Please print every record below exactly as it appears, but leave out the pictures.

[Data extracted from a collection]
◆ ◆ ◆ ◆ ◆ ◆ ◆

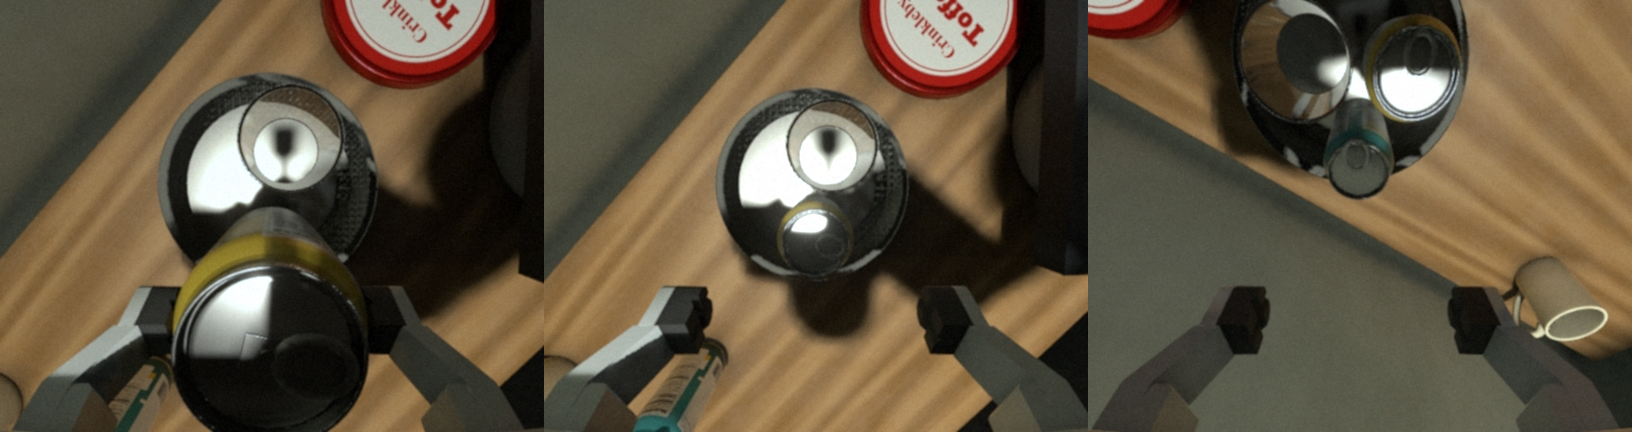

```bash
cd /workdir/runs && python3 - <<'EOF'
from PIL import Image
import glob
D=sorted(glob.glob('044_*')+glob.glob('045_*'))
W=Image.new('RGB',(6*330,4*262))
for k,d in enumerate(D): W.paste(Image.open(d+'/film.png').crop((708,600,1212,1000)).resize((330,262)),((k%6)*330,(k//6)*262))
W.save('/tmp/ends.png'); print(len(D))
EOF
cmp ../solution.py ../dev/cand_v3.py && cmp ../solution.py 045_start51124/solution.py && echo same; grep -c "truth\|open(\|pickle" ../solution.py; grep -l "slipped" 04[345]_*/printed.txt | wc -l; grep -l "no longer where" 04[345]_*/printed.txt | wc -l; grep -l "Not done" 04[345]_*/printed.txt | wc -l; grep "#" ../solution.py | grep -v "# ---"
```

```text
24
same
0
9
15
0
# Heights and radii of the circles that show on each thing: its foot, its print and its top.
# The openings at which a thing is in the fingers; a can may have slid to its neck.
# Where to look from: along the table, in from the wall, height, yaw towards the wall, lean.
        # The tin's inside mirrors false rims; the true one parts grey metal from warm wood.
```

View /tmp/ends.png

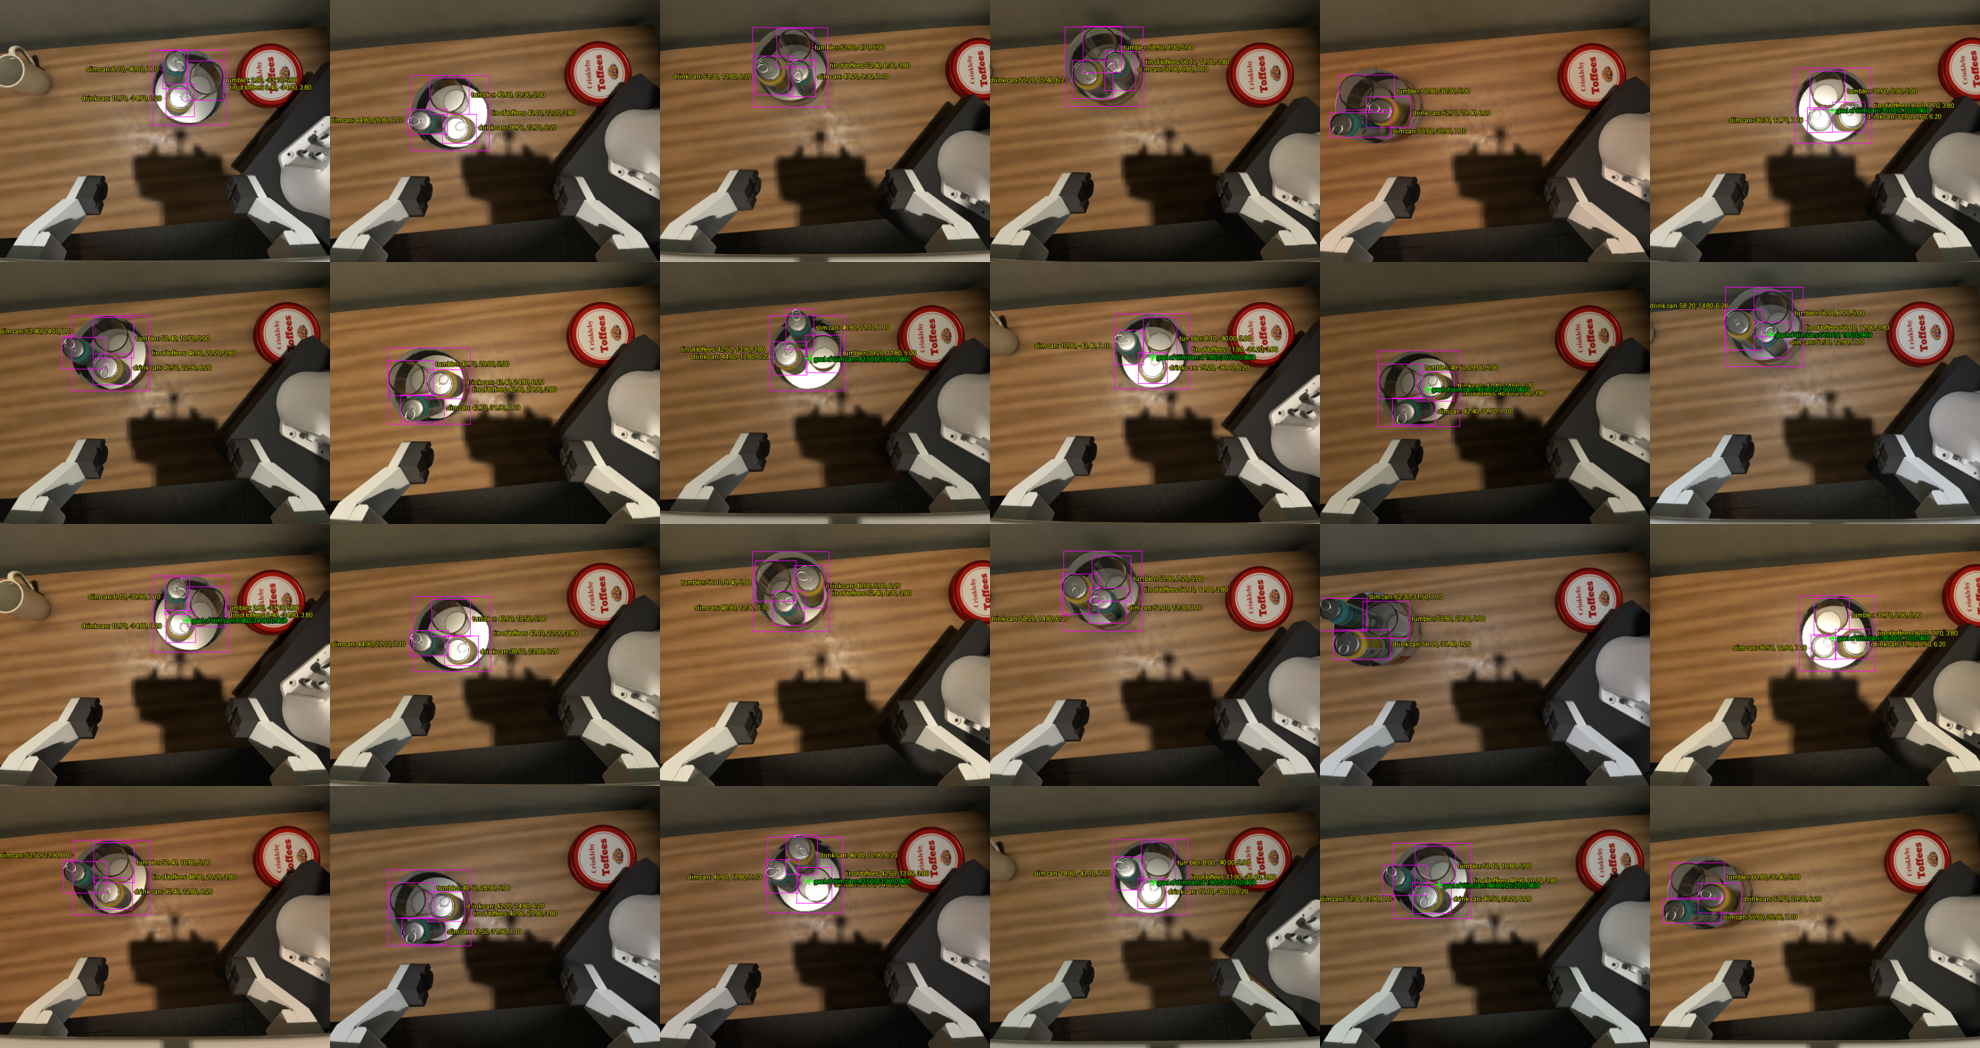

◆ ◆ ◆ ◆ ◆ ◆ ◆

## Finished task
```bash
cd /workdir/runs && python3 - <<'EOF'
from PIL import Image
import glob
D=sorted(glob.glob('044_*')+glob.glob('045_*'))
W=Image.new('RGB',(6*330,4*262))
for k,d in enumerate(D): W.paste(Image.open(d+'/film.png').crop((708,600,1212,1000)).resize((330,262)),((k%6)*330,(k//6)*262))
W.save('/tmp/ends.png'); print(len(D))
EOF
cmp ../solution.py ../dev/cand_v3.py && cmp ../solution.py 045_start51124/solution.py && echo same; grep -c "truth\|open(\|pickle" ../solution.py; grep -l "slipped" 04[345]_*/printed.txt | wc -l; grep -l "no longer where" 04[345]_*/printed.txt | wc -l; grep -l "Not done" 04[345]_*/printed.txt | wc -l; grep "#" ../solution.py | grep -v "# ---"
```

```text
24
same
0
9
15
0
# Heights and radii of the circles that show on each thing: its foot, its print and its top.
# The openings at which a thing is in the fingers; a can may have slid to its neck.
# Where to look from: along the table, in from the wall, height, yaw towards the wall, lean.
        # The tin's inside mirrors false rims; the true one parts grey metal from warm wood.
```

View /tmp/ends.png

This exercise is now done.